BACKGROUND: Québec was the Canadian province most impacted by COVID-19, with 401,462 cases as of September 24th, 2021, and 11,347 deaths due mostly to a very severe first pandemic wave. In April 2020, we assembled the Coronavirus Sequencing in Québec (CoVSeQ) consortium to sequence SARS-CoV-2 genomes in Québec to track viral introduction events and transmission within the province. METHODS: Using genomic epidemiology, we investigated the arrival of SARS-CoV-2 to Québec. We report 2921 high-quality SARS-CoV-2 genomes in the context of > 12,000 publicly available genomes sampled globally over the first pandemic wave (up to June 1st, 2020). By combining phylogenetic and phylodynamic analyses with epidemiological data, we quantify the number of introduction events into Québec, identify their origins, and characterize the spatiotemporal spread of the virus. RESULTS: Conservatively, we estimated approximately 600 independent introduction events, the majority of which happened from spring break until 2 weeks after the Canadian border closed for non-essential travel. Subsequent mass repatriations did not generate large transmission lineages (> 50 sequenced cases), likely due to mandatory quarantine measures in place at the time. Consistent with common spring break and "snowbird" destinations, most of the introductions were inferred to have originated from Europe via the Americas. Once introduced into Québec, viral lineage sizes were overdispersed, with a few lineages giving rise to most infections. Consistent with founder effects, the earliest lineages to arrive tended to spread most successfully. Fewer than 100 viral introductions arrived during spring break, of which 7-12 led to the largest transmission lineages of the first wave (accounting for 52-75% of all sequenced infections).
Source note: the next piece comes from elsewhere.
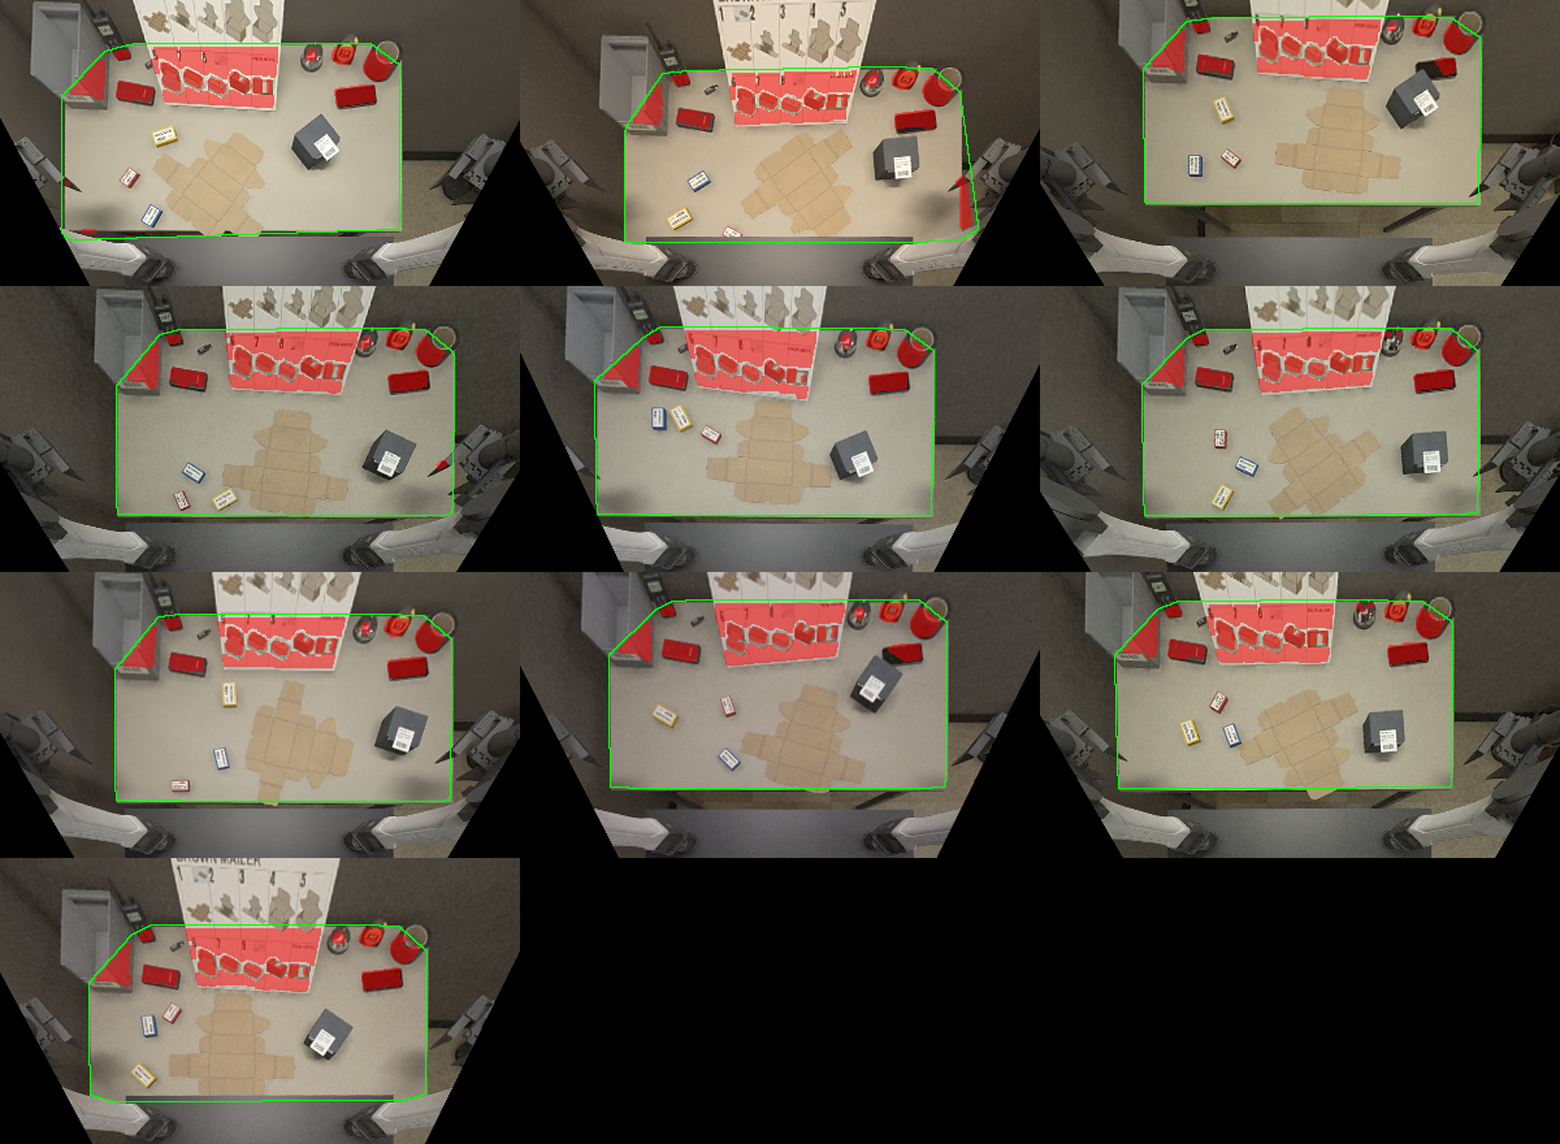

These successful transmission lineages dispersed widely across the province. Transmission lineage size was greatly reduced after March 11th, when a quarantine order for returning travellers was enacted. While this suggests the effectiveness of early public health measures, the biggest transmission lineages had already been ignited prior to this order. CONCLUSIONS: Combined, our results reinforce how, in the absence of tight travel restrictions or quarantine measures, fewer than 100 viral introductions in a week can ensure the establishment of extended transmission chains.